Wo die Ideen blühen #13: Der schöne Wahnsinn

8. November 2017
1 Minute Lesezeit

San Servolo ist eine kleine Insel in der Lagune Venedigs. Im ersten Jahrtausend bewohnten Mönche den einsamen Fleck Erde inmitten der türkis-azurblauen Wellen. Rote Sandsteinbauten umrahmen Palmenhaine, von denen das emsige Treiben der La Serenissima wie ein ferner Traum erscheint. Der perfekte Ort für eine geschlossene psychiatrische Anstalt, so zumindest der Gedankengang Napoleons. So verschiffte man ab 1800 die von der Gesellschaft und der gemeinhin als Wirklichkeit dogmatisierten Weltsicht Ausgeschlossenen auf das abgelegene Paradies. Zeit vergeht, Wesen bleibt. Heute ist der Torbogen, worauf einst „Manicomio“ (Irrenhaus) stand, übermalt und mit „University“ überschrieben. Ein prophetisches Palimpsest oder doch nur ein Vaticinium ex Eventu? Die Universitäten Venedig, Barcelona, München und Durham gründeten ebendort eine Hochburg des Wissens, sehr schick und als Inbegriff der Schönen Künste inszeniert. Denken macht auch schön.
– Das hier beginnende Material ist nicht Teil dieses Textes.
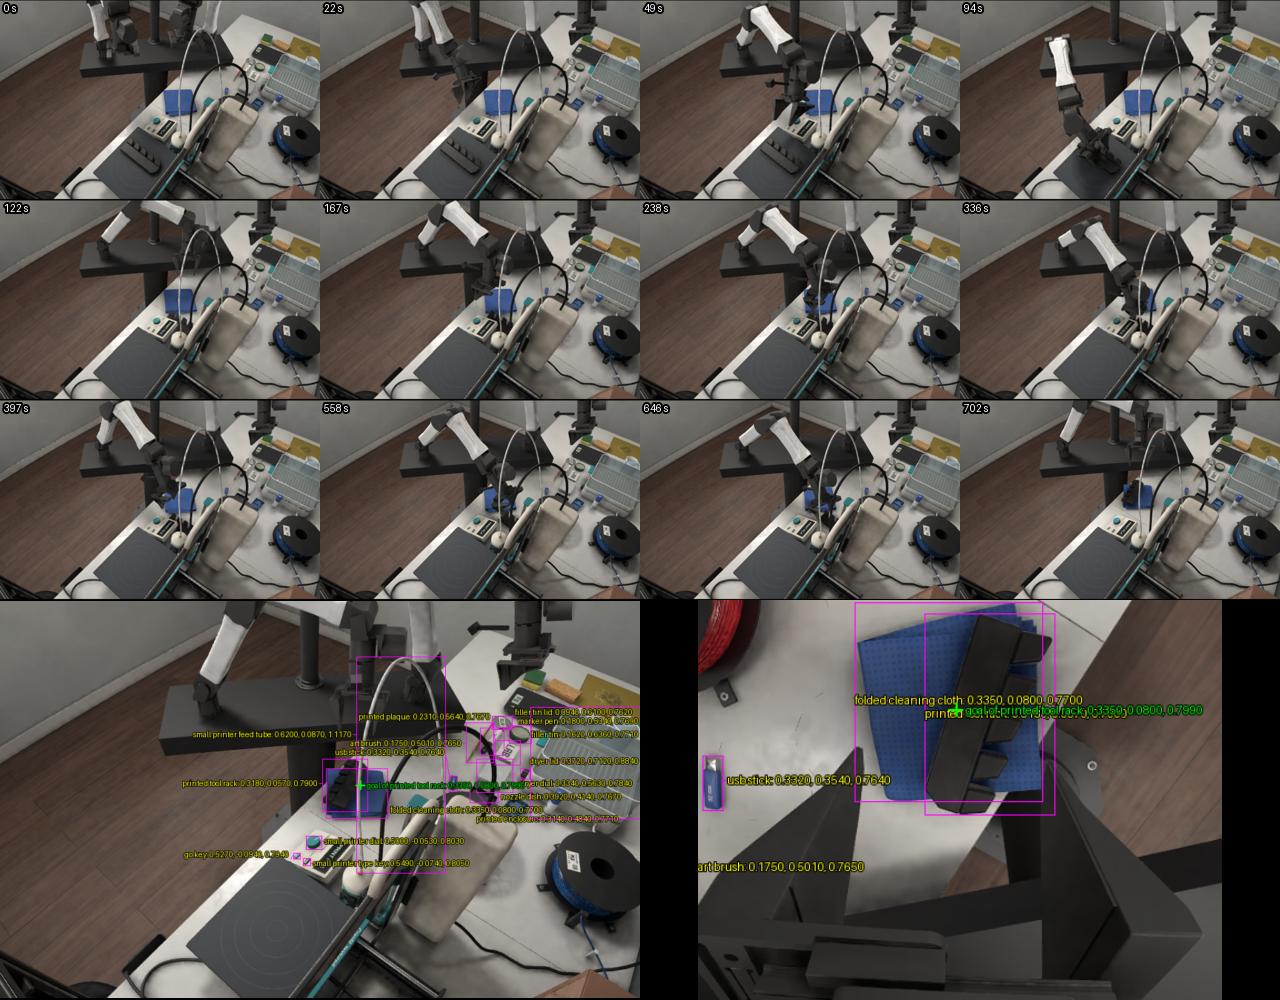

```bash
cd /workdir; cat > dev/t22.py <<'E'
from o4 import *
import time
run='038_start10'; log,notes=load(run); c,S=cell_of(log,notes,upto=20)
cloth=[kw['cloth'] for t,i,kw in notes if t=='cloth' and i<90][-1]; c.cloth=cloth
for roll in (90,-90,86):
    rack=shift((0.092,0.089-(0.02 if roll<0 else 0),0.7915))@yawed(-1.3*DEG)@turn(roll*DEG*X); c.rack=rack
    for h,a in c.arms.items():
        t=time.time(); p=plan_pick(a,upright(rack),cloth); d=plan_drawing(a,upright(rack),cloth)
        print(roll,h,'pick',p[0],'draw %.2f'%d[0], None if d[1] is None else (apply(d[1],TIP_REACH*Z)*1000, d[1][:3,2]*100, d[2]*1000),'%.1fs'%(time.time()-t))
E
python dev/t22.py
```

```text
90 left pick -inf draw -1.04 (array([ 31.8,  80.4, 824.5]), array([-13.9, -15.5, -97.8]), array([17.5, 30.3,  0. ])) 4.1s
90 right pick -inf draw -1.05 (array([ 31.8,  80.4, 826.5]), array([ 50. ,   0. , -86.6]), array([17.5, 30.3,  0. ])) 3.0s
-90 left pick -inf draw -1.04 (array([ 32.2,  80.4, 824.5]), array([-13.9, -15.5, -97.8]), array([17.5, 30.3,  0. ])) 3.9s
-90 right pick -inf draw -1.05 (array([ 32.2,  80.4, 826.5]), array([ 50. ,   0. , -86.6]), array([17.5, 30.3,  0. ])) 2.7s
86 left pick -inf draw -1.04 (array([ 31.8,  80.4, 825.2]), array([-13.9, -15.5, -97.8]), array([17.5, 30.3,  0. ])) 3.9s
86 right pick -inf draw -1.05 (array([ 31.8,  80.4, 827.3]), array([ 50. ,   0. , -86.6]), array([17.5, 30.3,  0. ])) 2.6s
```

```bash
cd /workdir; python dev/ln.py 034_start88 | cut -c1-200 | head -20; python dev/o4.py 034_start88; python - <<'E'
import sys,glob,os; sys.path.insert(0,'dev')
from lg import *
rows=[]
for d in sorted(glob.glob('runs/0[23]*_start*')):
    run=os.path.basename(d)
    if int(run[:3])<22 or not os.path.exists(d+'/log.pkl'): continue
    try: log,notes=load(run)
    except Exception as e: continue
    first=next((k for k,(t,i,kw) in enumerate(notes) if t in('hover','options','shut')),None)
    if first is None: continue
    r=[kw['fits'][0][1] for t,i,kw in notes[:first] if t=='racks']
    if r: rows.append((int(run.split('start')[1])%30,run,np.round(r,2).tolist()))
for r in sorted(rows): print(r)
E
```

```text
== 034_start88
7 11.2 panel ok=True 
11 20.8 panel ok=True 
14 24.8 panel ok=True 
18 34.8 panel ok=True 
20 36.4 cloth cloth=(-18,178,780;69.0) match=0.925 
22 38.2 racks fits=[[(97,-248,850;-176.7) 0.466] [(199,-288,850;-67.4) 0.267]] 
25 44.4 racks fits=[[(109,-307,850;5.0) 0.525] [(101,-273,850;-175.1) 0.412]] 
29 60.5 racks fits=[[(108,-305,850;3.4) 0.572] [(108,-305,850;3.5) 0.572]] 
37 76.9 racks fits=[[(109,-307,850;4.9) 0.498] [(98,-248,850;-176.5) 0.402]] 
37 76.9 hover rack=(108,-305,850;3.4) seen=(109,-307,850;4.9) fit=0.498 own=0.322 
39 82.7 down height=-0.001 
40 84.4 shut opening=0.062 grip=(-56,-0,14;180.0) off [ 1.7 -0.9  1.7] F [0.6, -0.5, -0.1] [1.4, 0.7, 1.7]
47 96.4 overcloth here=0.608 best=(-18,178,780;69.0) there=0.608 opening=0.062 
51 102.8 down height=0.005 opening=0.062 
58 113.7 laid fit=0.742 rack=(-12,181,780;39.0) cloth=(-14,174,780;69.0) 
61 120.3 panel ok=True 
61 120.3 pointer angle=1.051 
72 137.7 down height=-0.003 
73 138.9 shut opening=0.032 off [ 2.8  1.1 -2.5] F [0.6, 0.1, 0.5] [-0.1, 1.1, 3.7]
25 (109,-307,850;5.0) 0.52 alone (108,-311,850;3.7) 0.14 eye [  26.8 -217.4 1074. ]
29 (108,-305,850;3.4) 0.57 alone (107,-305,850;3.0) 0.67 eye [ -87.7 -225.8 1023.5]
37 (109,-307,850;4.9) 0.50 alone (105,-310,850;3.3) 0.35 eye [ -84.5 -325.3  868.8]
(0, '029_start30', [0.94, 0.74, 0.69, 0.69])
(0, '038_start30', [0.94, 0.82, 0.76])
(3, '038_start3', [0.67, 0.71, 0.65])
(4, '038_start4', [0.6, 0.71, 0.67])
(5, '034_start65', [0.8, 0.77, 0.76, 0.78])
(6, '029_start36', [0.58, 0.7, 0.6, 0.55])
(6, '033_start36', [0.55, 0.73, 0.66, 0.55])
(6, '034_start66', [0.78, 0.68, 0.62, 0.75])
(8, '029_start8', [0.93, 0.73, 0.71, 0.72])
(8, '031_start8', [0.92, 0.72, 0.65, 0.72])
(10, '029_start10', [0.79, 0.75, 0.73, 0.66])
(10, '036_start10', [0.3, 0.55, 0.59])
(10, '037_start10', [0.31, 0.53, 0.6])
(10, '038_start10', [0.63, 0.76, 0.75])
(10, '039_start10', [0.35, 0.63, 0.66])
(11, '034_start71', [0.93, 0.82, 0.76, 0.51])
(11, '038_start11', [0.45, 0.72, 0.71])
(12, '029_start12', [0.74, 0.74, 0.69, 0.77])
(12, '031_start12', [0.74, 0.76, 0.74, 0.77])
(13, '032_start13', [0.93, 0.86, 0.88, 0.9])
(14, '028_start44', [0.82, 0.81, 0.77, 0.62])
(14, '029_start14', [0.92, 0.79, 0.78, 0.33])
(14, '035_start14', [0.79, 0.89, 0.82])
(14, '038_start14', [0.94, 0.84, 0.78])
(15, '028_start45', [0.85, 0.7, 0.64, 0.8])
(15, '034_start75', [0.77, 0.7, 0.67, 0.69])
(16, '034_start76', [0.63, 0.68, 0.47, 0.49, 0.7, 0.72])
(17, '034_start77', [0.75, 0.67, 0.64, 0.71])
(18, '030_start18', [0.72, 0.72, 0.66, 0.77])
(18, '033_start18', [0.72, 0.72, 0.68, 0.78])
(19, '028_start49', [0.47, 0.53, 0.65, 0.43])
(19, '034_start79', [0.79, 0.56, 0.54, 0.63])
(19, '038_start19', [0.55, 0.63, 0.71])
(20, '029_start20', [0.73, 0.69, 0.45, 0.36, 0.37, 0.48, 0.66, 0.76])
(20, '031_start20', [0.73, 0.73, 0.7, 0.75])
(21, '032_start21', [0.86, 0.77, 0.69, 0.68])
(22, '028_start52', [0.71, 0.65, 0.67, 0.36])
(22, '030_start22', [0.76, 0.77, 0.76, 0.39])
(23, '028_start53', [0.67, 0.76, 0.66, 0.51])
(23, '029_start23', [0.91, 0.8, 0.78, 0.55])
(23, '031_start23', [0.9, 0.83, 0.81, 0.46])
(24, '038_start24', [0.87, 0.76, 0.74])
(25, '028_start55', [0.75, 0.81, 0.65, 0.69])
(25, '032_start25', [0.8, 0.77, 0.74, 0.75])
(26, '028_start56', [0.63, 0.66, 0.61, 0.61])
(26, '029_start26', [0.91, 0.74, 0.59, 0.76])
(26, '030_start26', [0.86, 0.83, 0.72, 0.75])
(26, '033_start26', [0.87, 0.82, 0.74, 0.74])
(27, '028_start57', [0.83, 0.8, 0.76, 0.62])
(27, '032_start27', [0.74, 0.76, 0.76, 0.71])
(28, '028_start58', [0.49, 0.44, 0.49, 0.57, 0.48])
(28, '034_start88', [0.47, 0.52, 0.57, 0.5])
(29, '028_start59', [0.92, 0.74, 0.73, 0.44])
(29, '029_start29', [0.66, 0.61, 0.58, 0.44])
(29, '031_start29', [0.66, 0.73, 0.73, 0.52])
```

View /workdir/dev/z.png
Die Metaphorik, überwältigend. Ästhetik trifft das Erbe des Wahnsinns. Denken macht auch irre. Ein Konnex, der auf keinerlei Zusammenhängen beruht – aber wer braucht heute noch Zusammenhänge: es regiert das Gefühl. Und die Existenz vonUniversität auf den Ruinen einer Psychiatrie gibt Gefühl: sogar stimmiges Gefühl. Universität ist nämlich unter all den anderen jene Institution, die es zuverlässig schafft, den Ihrigen ein Gefühl vom Innen einer Irrenanstalt zu verleihen. Schon der grinsende Foucault konnte Bildungseinrichtungen und Psychiatrien eine gewisse Artverwandtschaft abgewinnen. Es bleibt mir schließlich die Schönheit der Lagune, und mit ihr ein Funke Wahrheit.